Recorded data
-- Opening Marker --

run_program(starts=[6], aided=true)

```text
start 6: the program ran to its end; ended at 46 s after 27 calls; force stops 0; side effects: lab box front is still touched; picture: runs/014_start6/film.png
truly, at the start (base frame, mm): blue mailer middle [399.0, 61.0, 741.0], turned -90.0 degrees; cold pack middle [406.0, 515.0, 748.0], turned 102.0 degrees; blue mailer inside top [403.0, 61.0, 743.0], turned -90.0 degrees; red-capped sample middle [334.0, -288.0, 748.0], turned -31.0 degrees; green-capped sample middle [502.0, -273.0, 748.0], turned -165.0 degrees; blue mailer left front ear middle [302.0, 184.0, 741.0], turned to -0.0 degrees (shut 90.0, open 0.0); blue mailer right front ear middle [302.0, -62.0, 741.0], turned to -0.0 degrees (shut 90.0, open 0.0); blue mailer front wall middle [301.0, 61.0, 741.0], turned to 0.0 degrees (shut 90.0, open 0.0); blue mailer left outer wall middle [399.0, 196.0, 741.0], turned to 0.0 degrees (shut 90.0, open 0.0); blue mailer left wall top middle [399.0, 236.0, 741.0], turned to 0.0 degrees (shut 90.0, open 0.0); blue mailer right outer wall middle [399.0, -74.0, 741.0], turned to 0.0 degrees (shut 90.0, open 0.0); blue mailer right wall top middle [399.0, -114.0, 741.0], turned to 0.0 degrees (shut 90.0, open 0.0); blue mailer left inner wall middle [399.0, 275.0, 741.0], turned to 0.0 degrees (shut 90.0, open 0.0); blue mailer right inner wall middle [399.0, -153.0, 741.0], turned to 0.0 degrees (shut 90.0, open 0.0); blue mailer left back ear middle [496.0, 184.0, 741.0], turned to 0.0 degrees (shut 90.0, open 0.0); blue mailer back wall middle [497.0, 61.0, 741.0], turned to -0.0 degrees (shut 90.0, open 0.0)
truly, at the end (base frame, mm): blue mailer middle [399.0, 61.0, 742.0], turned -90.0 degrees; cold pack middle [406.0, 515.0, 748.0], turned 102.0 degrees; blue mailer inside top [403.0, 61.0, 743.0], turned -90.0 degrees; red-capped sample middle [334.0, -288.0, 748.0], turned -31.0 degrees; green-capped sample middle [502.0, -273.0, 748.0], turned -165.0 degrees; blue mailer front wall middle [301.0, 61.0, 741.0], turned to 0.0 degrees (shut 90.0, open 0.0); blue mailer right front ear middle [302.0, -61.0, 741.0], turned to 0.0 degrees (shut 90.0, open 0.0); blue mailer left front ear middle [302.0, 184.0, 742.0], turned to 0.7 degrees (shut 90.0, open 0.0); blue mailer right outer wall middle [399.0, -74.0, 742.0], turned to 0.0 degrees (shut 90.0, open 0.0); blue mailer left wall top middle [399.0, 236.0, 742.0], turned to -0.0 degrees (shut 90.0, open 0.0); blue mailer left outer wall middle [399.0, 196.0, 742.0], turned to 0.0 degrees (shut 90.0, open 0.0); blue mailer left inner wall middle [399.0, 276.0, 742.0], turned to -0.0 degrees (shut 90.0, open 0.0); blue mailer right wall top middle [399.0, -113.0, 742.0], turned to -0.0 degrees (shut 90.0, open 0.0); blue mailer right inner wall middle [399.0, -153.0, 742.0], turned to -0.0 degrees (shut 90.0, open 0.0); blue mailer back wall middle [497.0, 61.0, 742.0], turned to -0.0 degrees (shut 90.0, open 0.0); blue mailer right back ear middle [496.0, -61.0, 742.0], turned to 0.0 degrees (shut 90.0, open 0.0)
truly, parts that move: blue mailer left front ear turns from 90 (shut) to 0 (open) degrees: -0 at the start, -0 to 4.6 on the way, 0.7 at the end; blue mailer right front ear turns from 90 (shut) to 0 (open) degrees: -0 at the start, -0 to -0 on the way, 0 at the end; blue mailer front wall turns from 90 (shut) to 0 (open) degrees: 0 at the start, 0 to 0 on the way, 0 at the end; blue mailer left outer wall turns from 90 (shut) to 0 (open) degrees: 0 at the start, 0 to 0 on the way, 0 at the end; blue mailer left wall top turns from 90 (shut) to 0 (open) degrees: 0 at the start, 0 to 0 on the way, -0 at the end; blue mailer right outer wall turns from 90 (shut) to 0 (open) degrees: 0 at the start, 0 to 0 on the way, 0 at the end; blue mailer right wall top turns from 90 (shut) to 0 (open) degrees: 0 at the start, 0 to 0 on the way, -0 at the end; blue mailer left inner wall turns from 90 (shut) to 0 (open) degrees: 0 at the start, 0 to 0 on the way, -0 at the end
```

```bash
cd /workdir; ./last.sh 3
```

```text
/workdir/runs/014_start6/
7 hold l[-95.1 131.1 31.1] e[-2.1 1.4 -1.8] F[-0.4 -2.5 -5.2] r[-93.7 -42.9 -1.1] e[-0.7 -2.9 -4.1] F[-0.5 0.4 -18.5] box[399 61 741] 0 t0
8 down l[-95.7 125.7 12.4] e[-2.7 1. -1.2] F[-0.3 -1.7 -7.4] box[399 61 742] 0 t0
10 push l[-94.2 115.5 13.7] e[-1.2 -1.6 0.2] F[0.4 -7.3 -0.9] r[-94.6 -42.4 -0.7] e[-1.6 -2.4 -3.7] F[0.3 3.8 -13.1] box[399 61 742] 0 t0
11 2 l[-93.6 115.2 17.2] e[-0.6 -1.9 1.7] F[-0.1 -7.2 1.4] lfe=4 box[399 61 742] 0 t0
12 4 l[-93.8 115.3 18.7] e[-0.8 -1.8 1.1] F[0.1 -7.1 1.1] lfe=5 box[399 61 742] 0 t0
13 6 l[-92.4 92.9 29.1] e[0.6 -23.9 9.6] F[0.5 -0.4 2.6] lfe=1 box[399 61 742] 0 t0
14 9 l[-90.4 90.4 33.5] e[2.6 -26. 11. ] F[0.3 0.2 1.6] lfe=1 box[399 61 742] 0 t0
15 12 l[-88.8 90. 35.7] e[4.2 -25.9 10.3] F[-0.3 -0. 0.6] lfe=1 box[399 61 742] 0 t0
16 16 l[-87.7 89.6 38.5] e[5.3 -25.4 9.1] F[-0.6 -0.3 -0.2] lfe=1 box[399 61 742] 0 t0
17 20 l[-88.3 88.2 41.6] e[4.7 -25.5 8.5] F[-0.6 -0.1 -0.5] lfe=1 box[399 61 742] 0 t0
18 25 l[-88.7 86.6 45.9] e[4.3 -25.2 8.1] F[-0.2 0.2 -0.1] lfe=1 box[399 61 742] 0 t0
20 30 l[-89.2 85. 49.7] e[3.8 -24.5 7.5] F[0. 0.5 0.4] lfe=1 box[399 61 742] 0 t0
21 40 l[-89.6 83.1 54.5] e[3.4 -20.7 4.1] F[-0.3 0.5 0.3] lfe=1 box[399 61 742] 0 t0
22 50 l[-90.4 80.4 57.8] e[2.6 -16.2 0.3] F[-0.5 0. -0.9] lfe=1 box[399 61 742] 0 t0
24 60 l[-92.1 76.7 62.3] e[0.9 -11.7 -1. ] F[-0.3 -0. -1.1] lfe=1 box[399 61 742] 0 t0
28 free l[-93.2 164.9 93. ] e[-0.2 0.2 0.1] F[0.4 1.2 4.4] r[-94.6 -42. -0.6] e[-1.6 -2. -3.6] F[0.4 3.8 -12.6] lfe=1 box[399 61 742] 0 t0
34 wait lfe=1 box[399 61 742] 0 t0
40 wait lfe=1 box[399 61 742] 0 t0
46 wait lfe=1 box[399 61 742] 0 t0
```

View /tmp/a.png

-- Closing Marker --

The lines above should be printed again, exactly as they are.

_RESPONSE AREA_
run_program(starts=[6], aided=true)

```text
start 6: the program ran to its end; ended at 46 s after 27 calls; force stops 0; side effects: lab box front is still touched; picture: runs/014_start6/film.png
truly, at the start (base frame, mm): blue mailer middle [399.0, 61.0, 741.0], turned -90.0 degrees; cold pack middle [406.0, 515.0, 748.0], turned 102.0 degrees; blue mailer inside top [403.0, 61.0, 743.0], turned -90.0 degrees; red-capped sample middle [334.0, -288.0, 748.0], turned -31.0 degrees; green-capped sample middle [502.0, -273.0, 748.0], turned -165.0 degrees; blue mailer left front ear middle [302.0, 184.0, 741.0], turned to -0.0 degrees (shut 90.0, open 0.0); blue mailer right front ear middle [302.0, -62.0, 741.0], turned to -0.0 degrees (shut 90.0, open 0.0); blue mailer front wall middle [301.0, 61.0, 741.0], turned to 0.0 degrees (shut 90.0, open 0.0); blue mailer left outer wall middle [399.0, 196.0, 741.0], turned to 0.0 degrees (shut 90.0, open 0.0); blue mailer left wall top middle [399.0, 236.0, 741.0], turned to 0.0 degrees (shut 90.0, open 0.0); blue mailer right outer wall middle [399.0, -74.0, 741.0], turned to 0.0 degrees (shut 90.0, open 0.0); blue mailer right wall top middle [399.0, -114.0, 741.0], turned to 0.0 degrees (shut 90.0, open 0.0); blue mailer left inner wall middle [399.0, 275.0, 741.0], turned to 0.0 degrees (shut 90.0, open 0.0); blue mailer right inner wall middle [399.0, -153.0, 741.0], turned to 0.0 degrees (shut 90.0, open 0.0); blue mailer left back ear middle [496.0, 184.0, 741.0], turned to 0.0 degrees (shut 90.0, open 0.0); blue mailer back wall middle [497.0, 61.0, 741.0], turned to -0.0 degrees (shut 90.0, open 0.0)
truly, at the end (base frame, mm): blue mailer middle [399.0, 61.0, 742.0], turned -90.0 degrees; cold pack middle [406.0, 515.0, 748.0], turned 102.0 degrees; blue mailer inside top [403.0, 61.0, 743.0], turned -90.0 degrees; red-capped sample middle [334.0, -288.0, 748.0], turned -31.0 degrees; green-capped sample middle [502.0, -273.0, 748.0], turned -165.0 degrees; blue mailer front wall middle [301.0, 61.0, 741.0], turned to 0.0 degrees (shut 90.0, open 0.0); blue mailer right front ear middle [302.0, -61.0, 741.0], turned to 0.0 degrees (shut 90.0, open 0.0); blue mailer left front ear middle [302.0, 184.0, 742.0], turned to 0.7 degrees (shut 90.0, open 0.0); blue mailer right outer wall middle [399.0, -74.0, 742.0], turned to 0.0 degrees (shut 90.0, open 0.0); blue mailer left wall top middle [399.0, 236.0, 742.0], turned to -0.0 degrees (shut 90.0, open 0.0); blue mailer left outer wall middle [399.0, 196.0, 742.0], turned to 0.0 degrees (shut 90.0, open 0.0); blue mailer left inner wall middle [399.0, 276.0, 742.0], turned to -0.0 degrees (shut 90.0, open 0.0); blue mailer right wall top middle [399.0, -113.0, 742.0], turned to -0.0 degrees (shut 90.0, open 0.0); blue mailer right inner wall middle [399.0, -153.0, 742.0], turned to -0.0 degrees (shut 90.0, open 0.0); blue mailer back wall middle [497.0, 61.0, 742.0], turned to -0.0 degrees (shut 90.0, open 0.0); blue mailer right back ear middle [496.0, -61.0, 742.0], turned to 0.0 degrees (shut 90.0, open 0.0)
truly, parts that move: blue mailer left front ear turns from 90 (shut) to 0 (open) degrees: -0 at the start, -0 to 4.6 on the way, 0.7 at the end; blue mailer right front ear turns from 90 (shut) to 0 (open) degrees: -0 at the start, -0 to -0 on the way, 0 at the end; blue mailer front wall turns from 90 (shut) to 0 (open) degrees: 0 at the start, 0 to 0 on the way, 0 at the end; blue mailer left outer wall turns from 90 (shut) to 0 (open) degrees: 0 at the start, 0 to 0 on the way, 0 at the end; blue mailer left wall top turns from 90 (shut) to 0 (open) degrees: 0 at the start, 0 to 0 on the way, -0 at the end; blue mailer right outer wall turns from 90 (shut) to 0 (open) degrees: 0 at the start, 0 to 0 on the way, 0 at the end; blue mailer right wall top turns from 90 (shut) to 0 (open) degrees: 0 at the start, 0 to 0 on the way, -0 at the end; blue mailer left inner wall turns from 90 (shut) to 0 (open) degrees: 0 at the start, 0 to 0 on the way, -0 at the end
```

```bash
cd /workdir; ./last.sh 3
```

```text
/workdir/runs/014_start6/
7 hold l[-95.1 131.1 31.1] e[-2.1 1.4 -1.8] F[-0.4 -2.5 -5.2] r[-93.7 -42.9 -1.1] e[-0.7 -2.9 -4.1] F[-0.5 0.4 -18.5] box[399 61 741] 0 t0
8 down l[-95.7 125.7 12.4] e[-2.7 1. -1.2] F[-0.3 -1.7 -7.4] box[399 61 742] 0 t0
10 push l[-94.2 115.5 13.7] e[-1.2 -1.6 0.2] F[0.4 -7.3 -0.9] r[-94.6 -42.4 -0.7] e[-1.6 -2.4 -3.7] F[0.3 3.8 -13.1] box[399 61 742] 0 t0
11 2 l[-93.6 115.2 17.2] e[-0.6 -1.9 1.7] F[-0.1 -7.2 1.4] lfe=4 box[399 61 742] 0 t0
12 4 l[-93.8 115.3 18.7] e[-0.8 -1.8 1.1] F[0.1 -7.1 1.1] lfe=5 box[399 61 742] 0 t0
13 6 l[-92.4 92.9 29.1] e[0.6 -23.9 9.6] F[0.5 -0.4 2.6] lfe=1 box[399 61 742] 0 t0
14 9 l[-90.4 90.4 33.5] e[2.6 -26. 11. ] F[0.3 0.2 1.6] lfe=1 box[399 61 742] 0 t0
15 12 l[-88.8 90. 35.7] e[4.2 -25.9 10.3] F[-0.3 -0. 0.6] lfe=1 box[399 61 742] 0 t0
16 16 l[-87.7 89.6 38.5] e[5.3 -25.4 9.1] F[-0.6 -0.3 -0.2] lfe=1 box[399 61 742] 0 t0
17 20 l[-88.3 88.2 41.6] e[4.7 -25.5 8.5] F[-0.6 -0.1 -0.5] lfe=1 box[399 61 742] 0 t0
18 25 l[-88.7 86.6 45.9] e[4.3 -25.2 8.1] F[-0.2 0.2 -0.1] lfe=1 box[399 61 742] 0 t0
20 30 l[-89.2 85. 49.7] e[3.8 -24.5 7.5] F[0. 0.5 0.4] lfe=1 box[399 61 742] 0 t0
21 40 l[-89.6 83.1 54.5] e[3.4 -20.7 4.1] F[-0.3 0.5 0.3] lfe=1 box[399 61 742] 0 t0
22 50 l[-90.4 80.4 57.8] e[2.6 -16.2 0.3] F[-0.5 0. -0.9] lfe=1 box[399 61 742] 0 t0
24 60 l[-92.1 76.7 62.3] e[0.9 -11.7 -1. ] F[-0.3 -0. -1.1] lfe=1 box[399 61 742] 0 t0
28 free l[-93.2 164.9 93. ] e[-0.2 0.2 0.1] F[0.4 1.2 4.4] r[-94.6 -42. -0.6] e[-1.6 -2. -3.6] F[0.4 3.8 -12.6] lfe=1 box[399 61 742] 0 t0
34 wait lfe=1 box[399 61 742] 0 t0
40 wait lfe=1 box[399 61 742] 0 t0
46 wait lfe=1 box[399 61 742] 0 t0
```

View /tmp/a.png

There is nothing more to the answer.